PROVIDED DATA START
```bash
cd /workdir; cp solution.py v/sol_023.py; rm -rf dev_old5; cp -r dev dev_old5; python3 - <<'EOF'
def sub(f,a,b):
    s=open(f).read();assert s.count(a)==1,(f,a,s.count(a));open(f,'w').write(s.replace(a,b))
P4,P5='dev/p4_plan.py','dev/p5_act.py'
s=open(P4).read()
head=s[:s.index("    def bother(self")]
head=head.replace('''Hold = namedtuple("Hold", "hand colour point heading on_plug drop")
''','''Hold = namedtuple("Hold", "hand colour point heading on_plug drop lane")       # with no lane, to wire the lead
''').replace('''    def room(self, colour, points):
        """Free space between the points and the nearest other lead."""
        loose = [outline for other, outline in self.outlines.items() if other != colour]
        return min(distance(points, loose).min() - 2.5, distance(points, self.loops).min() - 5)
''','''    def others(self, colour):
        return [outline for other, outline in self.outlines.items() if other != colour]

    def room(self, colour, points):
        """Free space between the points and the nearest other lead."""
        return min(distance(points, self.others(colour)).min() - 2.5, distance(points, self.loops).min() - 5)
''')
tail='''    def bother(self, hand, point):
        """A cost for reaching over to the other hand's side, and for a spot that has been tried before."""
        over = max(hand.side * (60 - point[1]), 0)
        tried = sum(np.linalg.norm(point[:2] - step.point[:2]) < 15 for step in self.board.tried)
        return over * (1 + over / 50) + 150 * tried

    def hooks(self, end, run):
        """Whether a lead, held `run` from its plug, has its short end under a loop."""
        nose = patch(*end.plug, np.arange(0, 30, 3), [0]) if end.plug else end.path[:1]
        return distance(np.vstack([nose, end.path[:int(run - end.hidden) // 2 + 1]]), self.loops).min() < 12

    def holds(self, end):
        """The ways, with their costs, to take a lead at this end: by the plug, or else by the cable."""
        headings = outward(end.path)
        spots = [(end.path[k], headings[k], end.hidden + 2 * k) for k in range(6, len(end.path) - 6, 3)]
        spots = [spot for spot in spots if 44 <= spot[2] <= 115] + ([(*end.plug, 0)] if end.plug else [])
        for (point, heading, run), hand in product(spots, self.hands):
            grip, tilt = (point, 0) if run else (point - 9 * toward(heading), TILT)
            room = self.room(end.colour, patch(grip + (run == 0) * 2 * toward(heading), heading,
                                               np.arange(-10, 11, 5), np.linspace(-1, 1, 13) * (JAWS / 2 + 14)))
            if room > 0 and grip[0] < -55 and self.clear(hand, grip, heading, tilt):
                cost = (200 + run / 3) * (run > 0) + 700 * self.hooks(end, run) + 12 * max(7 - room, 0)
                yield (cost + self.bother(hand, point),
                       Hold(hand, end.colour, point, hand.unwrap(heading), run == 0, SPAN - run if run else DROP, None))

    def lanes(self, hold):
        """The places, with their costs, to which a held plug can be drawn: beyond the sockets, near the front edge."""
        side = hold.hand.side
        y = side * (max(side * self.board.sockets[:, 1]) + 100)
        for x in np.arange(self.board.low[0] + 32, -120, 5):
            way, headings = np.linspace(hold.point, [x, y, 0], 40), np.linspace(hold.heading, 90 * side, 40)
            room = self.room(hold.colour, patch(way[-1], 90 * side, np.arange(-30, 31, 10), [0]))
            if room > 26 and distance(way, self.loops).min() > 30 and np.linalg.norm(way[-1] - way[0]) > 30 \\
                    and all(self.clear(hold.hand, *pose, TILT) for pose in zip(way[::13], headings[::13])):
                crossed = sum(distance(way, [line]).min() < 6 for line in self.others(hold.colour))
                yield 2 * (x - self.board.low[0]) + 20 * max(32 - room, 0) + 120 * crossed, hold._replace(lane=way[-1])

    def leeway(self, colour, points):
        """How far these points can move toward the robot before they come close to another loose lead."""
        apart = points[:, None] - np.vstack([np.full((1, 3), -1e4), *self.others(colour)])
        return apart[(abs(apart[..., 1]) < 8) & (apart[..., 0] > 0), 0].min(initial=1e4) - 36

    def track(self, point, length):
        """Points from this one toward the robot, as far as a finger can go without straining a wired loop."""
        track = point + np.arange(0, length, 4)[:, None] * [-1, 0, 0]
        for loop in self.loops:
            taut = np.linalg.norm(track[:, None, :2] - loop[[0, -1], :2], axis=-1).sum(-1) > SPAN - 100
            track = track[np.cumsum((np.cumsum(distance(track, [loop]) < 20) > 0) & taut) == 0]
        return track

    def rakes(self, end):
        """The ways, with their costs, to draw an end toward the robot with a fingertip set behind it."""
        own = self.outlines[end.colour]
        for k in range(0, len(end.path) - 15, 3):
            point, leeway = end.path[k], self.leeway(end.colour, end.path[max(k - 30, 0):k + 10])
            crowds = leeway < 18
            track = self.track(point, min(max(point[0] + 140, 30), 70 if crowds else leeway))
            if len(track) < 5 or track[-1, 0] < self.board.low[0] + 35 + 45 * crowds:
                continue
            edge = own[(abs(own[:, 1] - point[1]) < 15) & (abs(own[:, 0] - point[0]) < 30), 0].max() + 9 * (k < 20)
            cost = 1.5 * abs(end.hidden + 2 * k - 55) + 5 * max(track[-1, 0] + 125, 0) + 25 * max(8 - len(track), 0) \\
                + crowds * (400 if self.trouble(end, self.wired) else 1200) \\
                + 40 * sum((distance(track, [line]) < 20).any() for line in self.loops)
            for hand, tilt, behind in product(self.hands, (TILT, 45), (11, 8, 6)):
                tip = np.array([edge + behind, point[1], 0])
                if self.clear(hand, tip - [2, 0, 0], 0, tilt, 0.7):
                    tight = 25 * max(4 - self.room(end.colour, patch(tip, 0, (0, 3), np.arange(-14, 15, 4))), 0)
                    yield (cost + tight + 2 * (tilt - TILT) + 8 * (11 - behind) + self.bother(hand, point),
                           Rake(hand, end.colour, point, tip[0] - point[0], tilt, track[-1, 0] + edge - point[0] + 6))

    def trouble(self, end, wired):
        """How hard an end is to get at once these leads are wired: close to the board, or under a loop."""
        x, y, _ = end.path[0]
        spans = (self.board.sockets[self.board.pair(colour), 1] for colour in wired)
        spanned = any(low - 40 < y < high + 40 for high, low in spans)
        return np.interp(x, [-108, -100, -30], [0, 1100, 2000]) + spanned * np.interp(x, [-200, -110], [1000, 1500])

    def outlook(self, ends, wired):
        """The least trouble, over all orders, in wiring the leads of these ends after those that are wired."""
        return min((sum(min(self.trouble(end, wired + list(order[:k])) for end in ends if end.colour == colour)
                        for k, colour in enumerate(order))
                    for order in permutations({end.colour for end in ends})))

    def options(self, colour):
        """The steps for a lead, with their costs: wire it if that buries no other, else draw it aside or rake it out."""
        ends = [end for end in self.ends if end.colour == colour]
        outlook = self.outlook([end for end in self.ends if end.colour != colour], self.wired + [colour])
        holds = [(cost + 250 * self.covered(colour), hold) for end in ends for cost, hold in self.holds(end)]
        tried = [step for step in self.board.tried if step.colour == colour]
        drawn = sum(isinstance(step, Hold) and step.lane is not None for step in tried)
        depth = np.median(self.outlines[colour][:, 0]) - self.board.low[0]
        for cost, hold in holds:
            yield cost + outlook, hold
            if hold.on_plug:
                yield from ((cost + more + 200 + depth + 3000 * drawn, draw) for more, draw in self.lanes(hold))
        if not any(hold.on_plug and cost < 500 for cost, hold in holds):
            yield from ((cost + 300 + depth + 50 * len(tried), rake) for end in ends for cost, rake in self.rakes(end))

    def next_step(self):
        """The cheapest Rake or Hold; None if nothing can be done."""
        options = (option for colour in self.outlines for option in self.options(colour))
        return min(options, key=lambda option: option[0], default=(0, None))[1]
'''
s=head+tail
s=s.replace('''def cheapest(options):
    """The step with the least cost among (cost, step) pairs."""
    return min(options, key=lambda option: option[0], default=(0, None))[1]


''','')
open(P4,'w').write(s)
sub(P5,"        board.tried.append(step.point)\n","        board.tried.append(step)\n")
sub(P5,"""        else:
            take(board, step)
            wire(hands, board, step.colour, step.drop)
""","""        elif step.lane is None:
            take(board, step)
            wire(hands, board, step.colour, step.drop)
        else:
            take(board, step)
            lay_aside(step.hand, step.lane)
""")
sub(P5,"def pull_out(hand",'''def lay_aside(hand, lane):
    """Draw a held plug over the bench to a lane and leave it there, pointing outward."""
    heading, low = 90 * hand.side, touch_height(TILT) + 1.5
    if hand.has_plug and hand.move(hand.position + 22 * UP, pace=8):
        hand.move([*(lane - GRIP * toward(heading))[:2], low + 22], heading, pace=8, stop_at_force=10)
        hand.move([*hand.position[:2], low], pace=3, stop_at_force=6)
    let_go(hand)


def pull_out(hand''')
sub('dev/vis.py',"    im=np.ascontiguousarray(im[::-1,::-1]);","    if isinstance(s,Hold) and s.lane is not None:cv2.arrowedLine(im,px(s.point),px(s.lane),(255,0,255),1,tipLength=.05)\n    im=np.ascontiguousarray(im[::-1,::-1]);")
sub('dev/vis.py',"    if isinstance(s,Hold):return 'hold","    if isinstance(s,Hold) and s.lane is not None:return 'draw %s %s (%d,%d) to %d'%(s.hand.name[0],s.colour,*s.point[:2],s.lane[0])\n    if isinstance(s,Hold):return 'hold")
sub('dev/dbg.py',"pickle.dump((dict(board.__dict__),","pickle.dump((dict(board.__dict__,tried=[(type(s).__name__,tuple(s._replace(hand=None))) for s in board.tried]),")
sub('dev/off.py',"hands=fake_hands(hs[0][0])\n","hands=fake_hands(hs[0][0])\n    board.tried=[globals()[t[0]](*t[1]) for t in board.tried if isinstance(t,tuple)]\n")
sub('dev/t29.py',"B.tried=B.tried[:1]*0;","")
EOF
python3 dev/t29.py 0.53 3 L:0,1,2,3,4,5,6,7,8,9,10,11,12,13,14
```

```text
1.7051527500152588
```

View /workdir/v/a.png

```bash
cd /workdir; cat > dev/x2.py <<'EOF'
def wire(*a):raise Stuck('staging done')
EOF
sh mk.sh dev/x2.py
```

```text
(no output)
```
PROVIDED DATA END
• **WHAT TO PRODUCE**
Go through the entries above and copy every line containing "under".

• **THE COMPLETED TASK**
        """Whether a lead, held `run` from its plug, has its short end under a loop."""
        """How hard an end is to get at once these leads are wired: close to the board, or under a loop."""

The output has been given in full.